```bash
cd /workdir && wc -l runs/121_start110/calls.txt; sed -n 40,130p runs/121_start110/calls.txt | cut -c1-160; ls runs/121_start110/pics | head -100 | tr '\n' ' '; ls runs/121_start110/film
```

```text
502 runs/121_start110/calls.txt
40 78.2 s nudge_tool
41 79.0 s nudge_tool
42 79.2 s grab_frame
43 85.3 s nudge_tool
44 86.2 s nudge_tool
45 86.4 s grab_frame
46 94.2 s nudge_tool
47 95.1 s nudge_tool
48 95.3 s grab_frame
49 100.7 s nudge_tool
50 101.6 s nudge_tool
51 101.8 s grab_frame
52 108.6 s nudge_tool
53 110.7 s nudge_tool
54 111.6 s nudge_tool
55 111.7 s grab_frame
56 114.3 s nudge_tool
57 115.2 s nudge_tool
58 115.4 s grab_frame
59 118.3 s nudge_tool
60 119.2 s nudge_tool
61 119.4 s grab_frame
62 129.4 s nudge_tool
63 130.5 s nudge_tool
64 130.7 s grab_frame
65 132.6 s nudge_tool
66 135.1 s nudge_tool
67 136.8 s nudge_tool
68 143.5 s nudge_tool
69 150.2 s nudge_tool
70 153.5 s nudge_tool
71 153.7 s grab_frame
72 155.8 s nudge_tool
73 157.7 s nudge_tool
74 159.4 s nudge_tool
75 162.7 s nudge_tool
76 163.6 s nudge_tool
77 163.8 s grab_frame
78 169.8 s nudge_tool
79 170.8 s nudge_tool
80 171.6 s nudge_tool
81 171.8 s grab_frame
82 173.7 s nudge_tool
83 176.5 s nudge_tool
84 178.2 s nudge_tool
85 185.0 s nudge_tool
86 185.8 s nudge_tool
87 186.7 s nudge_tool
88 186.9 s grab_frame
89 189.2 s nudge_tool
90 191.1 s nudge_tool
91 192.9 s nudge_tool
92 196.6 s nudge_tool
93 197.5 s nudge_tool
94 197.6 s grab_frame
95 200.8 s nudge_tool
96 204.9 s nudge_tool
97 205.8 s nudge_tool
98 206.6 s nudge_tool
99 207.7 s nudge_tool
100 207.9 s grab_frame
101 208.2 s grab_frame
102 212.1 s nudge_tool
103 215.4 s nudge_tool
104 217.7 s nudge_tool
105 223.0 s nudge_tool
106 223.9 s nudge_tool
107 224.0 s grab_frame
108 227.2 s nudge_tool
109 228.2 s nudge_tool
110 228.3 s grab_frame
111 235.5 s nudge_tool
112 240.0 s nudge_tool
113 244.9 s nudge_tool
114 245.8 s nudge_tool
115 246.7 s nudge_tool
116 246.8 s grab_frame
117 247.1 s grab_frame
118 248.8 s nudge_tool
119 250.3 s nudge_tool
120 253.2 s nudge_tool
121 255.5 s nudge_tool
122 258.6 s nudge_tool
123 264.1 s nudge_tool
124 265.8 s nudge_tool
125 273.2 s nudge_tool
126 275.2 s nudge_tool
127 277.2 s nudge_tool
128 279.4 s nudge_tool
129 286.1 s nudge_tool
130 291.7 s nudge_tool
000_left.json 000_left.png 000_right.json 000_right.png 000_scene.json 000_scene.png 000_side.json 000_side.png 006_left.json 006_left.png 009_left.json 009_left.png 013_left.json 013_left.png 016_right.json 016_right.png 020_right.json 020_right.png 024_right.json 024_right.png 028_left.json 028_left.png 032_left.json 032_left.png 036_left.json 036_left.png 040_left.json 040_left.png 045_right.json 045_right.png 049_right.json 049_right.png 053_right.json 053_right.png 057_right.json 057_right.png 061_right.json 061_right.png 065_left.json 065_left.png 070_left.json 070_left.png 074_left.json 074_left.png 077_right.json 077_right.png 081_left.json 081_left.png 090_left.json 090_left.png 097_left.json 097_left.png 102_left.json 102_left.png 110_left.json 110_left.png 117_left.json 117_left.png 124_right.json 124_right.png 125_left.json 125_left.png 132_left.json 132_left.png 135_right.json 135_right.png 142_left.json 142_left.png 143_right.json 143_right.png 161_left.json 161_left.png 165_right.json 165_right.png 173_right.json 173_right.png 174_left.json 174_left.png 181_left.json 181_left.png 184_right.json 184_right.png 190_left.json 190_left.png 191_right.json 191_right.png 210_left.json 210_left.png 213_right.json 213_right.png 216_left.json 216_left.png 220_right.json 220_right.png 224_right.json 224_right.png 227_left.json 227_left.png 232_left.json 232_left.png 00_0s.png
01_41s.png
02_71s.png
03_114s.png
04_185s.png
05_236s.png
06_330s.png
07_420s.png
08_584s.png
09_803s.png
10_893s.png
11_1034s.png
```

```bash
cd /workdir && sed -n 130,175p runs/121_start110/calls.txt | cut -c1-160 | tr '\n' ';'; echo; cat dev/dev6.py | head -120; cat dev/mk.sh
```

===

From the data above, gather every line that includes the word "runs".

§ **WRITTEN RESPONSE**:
cd /workdir && wc -l runs/121_start110/calls.txt; sed -n 40,130p runs/121_start110/calls.txt | cut -c1-160; ls runs/121_start110/pics | head -100 | tr '\n' ' '; ls runs/121_start110/film
502 runs/121_start110/calls.txt
cd /workdir && sed -n 130,175p runs/121_start110/calls.txt | cut -c1-160 | tr '\n' ';'; echo; cat dev/dev6.py | head -120; cat dev/mk.sh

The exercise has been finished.